昨年8月に安部首相が自民党総裁候補として、露出度が急激に上がり、9月の自民党総裁選で勝利して以来、安部首相の過去は自信に充ち溢れているように見えます。11月14日に野田前首相が衆議院解散に言及すると、そのすぐ後にゴールドマン・サックス・アセット・マネジメント会長のジム・オニール氏が「We Want Abe」という、アベノミクス支持のレポートを発表しました。その後、円安ドル高が進んでも、米国は容認を続けています。普通だったら、これだけのスピードで為替が動けば、スピードに対する警戒論くらい米国から出てくるのが妥当だと思うのですが、そうなっていません。

 

ここからが私の想像なのですが、おそらく安部首相は自民党総裁選前に、米国からの支持を取り付けているのではないか、と思います。以前首相を経験したわけですから、米国とのパイプを独自に持っていても不思議はありません。おそらく安部首相は米国と

「近いうちに衆議院選挙があり、政権が交代します。
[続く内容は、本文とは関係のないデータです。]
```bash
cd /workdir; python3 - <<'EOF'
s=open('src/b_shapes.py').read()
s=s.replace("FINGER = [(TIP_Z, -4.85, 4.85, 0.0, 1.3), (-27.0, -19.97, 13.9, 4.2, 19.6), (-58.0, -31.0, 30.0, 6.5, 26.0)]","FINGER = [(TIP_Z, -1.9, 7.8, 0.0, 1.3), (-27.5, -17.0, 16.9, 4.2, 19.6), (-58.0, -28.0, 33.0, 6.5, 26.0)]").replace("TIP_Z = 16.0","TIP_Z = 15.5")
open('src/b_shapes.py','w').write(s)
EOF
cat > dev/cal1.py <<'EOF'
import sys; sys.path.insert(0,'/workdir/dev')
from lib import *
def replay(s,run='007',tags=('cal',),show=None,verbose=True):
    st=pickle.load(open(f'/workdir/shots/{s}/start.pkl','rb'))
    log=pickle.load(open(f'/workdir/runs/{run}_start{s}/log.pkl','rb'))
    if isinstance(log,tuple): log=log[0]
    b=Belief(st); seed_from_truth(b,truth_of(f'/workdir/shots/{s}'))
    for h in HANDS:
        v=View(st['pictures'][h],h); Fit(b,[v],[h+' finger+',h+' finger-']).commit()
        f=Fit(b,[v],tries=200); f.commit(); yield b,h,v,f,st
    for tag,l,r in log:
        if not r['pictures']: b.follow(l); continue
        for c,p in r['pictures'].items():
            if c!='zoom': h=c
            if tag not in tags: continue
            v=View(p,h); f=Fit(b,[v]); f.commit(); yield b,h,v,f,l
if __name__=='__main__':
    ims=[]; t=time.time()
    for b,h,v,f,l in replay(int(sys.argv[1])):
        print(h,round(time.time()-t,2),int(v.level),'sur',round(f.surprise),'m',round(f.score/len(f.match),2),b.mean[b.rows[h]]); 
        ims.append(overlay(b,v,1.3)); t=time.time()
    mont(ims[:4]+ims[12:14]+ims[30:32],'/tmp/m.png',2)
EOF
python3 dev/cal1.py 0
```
私が自民党総裁になり、衆議院選挙の後に首相になったら、普天間やオスプレイの問題処理はもちろん、TPP参加もできる限り前向きに取り組みます。その代わり、景気対策として円安誘導を行うことを了承下さい。」

という合意したのではないでしょうか。米国の後ろ盾を得て、安部首相は自信に充ち溢れた顔になっているのではないでしょうか。

 

ここで考えたいのが、米国の狙いです。「日本は米国の重要な同盟国であるため、日本がこれ以上国力を落としてもらっては困る。円安誘導して日本の景気を回復させ国力を強めて中国に対抗してもらう」などということが狙いとは思えません。「中国への対抗」は確かに米国にとって重要でしょう。シェール資源活用が可能になったことで、米国外交における中東政策の重要度は1段階下がり、逆に中国政策の重要度は上がっていると思われるからです。

 

民主党政権時代に、普天間問題をはじめ、米国は相当に不愉快な思いをしました。対中国政策において日本の存在は米国にとって重要であることは間違いありません。だからこそ、米国の思い通りにならない日本は、米国にとって大きな問題なのです。米国は日本を「配下」に置きたいはずです。

 

米国は、もし円安が進行すれば、日本では輸入物価上昇によるコストプッシュ・インフレが起こり、それは長期金利の上昇につながり、日本の財政危機が近付くことを理解しているはずです。財政危機になったら日本は米国に支援を求めてくるようになり、日本を完全に支配下における、というシナリオを持っているのではないでしょうか。したがって、安部首相の円安誘導策は、日本が自ら財政危機に近付いていくわけですから、米国にとっては願ったりかなったりなのではないでしょうか。

 

円安進行によりインフレが起こり、長期金利が上昇した場合、国内金融機関だけでは国債の消化ができなくなることが想定されます。金融機関はどこもALM管理(資産と負債のリスク管理)をしていますので、金利上昇によって保有債券に一定以上の評価損が発生した場合、債券保有残高を増やせなくなるからです。その段階で、日銀法改正して日銀の国債直接引き受け、というようにはさすがにできないでしょうから、行き過ぎた円安対策と国債消化という一石二鳥を狙って、日本は米国に国債購入をお願いするのでしょう。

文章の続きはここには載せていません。